Spinal cancer is a rare type of cancer that affects your spinal column. It can impact people of all ages, but it is more commonly found in older adults. Spinal cancer occurs when abnormal cells grow and multiply uncontrollably in your spinal cord, including the surrounding nerves and bones in your spine. The difficulty with spinal cancer is that symptoms can vary depending on a number of factors. The location of the tumor, the size of the tumor, in addition to how long it has been there. Early detection is key when it comes to your prognosis, so it’s important to know the spinal cancer risks in patients can vary.
Spinal Cancer Risks in Patients
The exact cause of spinal cancer is unclear. Researchers hypothesize that there are certain things that can increase your risk, including genetic conditions. Due to the complexity of spinal cancer, the risk factors are not fully known. Lifestyle factors play a huge role in a number of different cancers, so that is important to consider. Lifestyle factors include things like your diet, physical activity, weight, smoking, and drinking habits. These are often seen as influential when it comes to your risk for cancer but are not necessarily risk factors specific to spinal cancer.
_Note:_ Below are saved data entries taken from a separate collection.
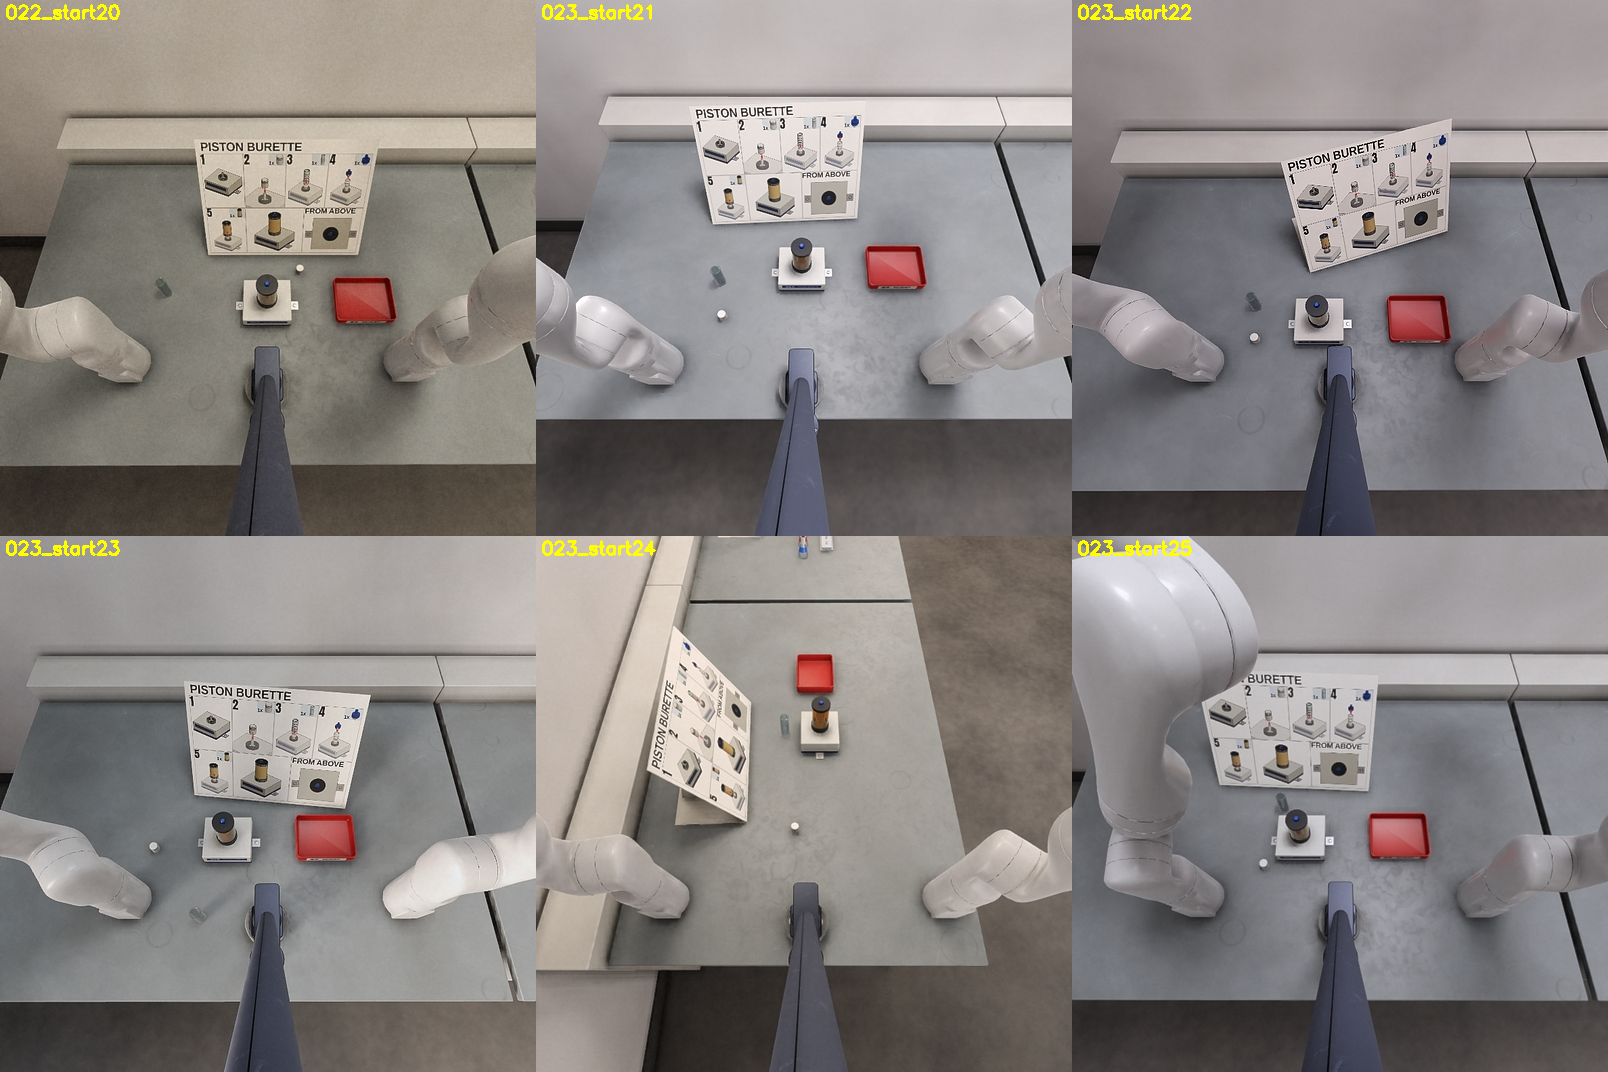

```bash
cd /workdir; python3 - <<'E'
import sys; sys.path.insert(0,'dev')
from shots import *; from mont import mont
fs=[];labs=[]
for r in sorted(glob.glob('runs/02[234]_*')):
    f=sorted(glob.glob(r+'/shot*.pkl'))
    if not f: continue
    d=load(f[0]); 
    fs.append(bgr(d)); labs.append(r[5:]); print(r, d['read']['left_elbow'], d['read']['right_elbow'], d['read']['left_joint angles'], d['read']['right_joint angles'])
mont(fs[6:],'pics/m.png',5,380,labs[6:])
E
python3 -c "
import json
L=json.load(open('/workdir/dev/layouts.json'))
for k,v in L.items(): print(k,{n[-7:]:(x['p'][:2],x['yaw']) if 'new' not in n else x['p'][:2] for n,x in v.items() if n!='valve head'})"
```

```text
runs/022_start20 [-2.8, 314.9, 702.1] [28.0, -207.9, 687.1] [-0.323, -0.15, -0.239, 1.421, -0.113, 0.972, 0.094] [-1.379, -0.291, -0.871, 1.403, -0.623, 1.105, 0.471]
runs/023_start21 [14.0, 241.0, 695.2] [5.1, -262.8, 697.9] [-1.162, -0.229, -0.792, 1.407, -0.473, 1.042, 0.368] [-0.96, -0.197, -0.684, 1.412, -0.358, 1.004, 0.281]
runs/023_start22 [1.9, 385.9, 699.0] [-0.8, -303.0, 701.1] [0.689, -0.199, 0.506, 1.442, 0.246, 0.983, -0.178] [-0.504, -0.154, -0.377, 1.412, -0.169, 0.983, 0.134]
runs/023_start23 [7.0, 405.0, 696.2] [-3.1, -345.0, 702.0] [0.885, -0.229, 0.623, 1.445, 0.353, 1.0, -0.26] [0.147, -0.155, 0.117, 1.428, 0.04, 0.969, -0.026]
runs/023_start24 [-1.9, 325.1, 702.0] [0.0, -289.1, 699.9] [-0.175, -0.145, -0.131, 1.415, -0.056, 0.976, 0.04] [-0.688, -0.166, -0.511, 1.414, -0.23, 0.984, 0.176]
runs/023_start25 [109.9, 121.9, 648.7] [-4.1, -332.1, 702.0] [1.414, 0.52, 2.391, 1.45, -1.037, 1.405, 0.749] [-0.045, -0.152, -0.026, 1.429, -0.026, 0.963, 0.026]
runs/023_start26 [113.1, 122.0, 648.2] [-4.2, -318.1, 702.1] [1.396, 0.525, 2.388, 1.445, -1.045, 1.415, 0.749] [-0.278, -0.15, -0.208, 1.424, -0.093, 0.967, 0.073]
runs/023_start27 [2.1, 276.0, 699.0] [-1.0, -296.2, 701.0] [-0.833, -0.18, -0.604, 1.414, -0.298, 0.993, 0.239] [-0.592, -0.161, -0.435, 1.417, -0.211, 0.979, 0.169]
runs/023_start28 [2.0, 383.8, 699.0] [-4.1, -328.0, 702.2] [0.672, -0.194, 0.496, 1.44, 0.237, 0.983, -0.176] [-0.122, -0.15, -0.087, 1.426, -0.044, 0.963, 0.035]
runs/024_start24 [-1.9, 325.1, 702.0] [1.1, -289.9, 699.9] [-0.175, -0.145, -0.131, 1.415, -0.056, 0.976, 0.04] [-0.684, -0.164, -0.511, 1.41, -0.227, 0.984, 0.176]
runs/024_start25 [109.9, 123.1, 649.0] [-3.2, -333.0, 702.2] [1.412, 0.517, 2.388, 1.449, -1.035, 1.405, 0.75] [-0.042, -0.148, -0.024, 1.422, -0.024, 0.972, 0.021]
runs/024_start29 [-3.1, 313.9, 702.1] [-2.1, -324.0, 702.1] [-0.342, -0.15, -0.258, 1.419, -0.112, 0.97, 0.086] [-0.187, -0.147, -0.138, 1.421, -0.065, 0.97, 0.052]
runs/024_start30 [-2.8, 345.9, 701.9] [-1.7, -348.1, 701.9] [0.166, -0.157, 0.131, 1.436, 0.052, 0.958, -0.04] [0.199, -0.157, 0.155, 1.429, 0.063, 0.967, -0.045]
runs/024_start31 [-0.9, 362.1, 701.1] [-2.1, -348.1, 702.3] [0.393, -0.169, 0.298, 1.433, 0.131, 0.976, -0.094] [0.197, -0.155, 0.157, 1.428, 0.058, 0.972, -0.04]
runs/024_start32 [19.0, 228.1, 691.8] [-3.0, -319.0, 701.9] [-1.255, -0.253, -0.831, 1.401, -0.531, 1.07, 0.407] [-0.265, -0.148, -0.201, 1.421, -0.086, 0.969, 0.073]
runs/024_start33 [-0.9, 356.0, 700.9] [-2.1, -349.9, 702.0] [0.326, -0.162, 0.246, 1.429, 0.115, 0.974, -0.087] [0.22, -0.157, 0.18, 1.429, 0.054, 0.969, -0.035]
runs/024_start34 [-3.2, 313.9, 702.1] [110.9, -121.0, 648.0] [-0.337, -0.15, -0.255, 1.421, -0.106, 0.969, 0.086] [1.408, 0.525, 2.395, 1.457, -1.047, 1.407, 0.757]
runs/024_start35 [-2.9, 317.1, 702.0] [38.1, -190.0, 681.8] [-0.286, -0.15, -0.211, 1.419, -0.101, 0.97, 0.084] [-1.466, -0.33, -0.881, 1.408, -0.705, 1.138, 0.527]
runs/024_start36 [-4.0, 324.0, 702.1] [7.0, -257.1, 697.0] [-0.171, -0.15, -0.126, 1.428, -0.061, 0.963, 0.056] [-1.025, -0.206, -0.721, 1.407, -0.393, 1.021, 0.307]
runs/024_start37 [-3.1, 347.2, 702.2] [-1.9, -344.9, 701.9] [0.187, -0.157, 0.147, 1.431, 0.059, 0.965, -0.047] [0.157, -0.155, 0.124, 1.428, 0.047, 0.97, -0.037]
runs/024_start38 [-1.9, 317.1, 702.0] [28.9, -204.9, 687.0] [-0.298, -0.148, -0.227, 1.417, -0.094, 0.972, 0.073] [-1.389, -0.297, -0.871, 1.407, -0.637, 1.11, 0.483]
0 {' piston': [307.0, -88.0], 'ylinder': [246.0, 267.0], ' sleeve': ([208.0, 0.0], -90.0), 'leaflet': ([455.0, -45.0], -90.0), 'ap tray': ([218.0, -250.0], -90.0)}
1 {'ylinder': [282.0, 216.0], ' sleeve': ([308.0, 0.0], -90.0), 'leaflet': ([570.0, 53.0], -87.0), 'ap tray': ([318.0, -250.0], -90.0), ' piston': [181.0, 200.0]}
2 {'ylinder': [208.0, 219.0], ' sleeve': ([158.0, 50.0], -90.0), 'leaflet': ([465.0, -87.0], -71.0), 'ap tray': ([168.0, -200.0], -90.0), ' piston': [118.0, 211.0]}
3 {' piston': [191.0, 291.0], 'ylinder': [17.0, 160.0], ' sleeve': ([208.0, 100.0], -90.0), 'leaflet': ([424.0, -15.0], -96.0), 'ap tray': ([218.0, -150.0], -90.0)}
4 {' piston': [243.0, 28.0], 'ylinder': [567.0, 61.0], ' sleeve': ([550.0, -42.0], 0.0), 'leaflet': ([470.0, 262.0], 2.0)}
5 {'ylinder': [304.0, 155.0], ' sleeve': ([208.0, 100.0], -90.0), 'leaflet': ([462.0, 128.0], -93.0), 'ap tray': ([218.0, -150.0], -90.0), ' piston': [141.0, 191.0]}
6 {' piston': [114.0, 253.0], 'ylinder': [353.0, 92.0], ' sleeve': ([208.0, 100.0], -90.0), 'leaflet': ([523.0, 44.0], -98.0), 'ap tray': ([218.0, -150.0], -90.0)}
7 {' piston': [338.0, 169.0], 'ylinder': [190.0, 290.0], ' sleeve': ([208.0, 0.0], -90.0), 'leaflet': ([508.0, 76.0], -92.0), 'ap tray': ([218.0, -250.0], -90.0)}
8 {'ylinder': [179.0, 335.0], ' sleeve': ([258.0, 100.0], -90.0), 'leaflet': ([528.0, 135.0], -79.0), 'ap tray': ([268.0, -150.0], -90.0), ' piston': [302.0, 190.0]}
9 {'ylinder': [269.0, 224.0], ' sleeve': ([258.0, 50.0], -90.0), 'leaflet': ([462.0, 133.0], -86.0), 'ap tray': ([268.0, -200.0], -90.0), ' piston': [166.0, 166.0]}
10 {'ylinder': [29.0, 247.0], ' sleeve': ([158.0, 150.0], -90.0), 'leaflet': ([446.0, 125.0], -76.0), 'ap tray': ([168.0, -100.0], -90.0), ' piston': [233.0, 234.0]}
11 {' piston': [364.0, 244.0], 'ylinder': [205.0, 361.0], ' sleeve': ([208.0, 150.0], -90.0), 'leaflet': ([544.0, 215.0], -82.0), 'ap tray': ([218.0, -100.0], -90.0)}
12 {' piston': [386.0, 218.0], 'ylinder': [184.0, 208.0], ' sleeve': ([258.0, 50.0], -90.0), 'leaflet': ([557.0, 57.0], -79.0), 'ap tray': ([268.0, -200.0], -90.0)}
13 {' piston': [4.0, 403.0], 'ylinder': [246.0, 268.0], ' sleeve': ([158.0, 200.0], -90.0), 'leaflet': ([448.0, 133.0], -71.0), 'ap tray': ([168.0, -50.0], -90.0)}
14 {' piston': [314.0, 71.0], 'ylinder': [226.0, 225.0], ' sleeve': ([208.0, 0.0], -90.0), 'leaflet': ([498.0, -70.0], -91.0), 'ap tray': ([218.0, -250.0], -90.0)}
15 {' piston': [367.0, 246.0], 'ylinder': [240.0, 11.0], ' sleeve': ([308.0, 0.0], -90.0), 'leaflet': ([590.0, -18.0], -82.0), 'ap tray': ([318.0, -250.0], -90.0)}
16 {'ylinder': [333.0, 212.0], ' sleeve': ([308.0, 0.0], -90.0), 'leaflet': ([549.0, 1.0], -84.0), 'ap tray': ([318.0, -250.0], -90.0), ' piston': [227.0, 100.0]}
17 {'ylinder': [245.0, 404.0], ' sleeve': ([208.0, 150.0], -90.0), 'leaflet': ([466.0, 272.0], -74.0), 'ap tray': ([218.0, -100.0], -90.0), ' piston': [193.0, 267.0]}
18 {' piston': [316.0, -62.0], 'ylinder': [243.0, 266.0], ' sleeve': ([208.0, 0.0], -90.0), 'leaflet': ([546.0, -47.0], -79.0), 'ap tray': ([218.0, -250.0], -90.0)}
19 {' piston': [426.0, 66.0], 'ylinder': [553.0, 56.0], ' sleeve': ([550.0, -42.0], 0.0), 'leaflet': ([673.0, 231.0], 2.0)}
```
Medical experts believe that there are certain factors that can place you at a higher risk. However, these theories are not conclusive. Exposure to high levels of radiation (especially during childhood), a family history of cancer, and a weakened immune system due to congenital conditions or treatments for other cancers are all associated with an increased risk for spinal cancer. If you are concerned that you may be at high risk, it’s important to contact a medical professional. They can assess your risk and provide you with more information about certain preventive measures you can take.
Symptoms of Spinal Cancer
The symptoms associated with spinal cancer can vary. This is because the location and size of the tumor can result in a variety of different symptoms. If you experience any of the following, contact a medical professional for support right away.
- Back pain (that gets worse at night and improves during the day)
- Difficulty walking
- Sensory issues
- Loss of bladder or bowel control
- Difficulty balancing
- Tingling, numbness, or weakness in your legs or arms
If these symptoms continue or get worse, it is important to contact a professional. This is because worsening symptoms indicate that the tumor is impacting the nerves in your spine. Your spine is long and the tumor can impact a number of areas, including your cervical spine (around your neck), thoracic spine (upper back area), lumbar (lower back area), or sacrum (the lowest part of your spine).
A spine surgeon can effectively determine if you have spinal cancer, the location of the tumor, and what treatment options are right for you. Early detection and spine tumors treatment are critical for improving your condition, ensuring your long-term health and quality of life, and increasing your chances of survival. The type of treatment depends on the severity of the cancer and your current health. If you are at high risk for spinal cancer or experience any of the symptoms associated with it, it’s important to work closely with a medical professional to ensure your long-term health.
Diagnosing Spinal Cancer
A medical provider will perform a physical examination on your back to determine if there is a possibility you may have spinal cancer. They may also perform certain tests to assess your neurological function. If a medical professional thinks you may have spinal cancer, they will schedule additional testing. This can include blood tests, imaging, a biopsy, or a bone scan. If the results show that you have spinal cancer, a treatment plan will be created for you and is necessary for your long-term health.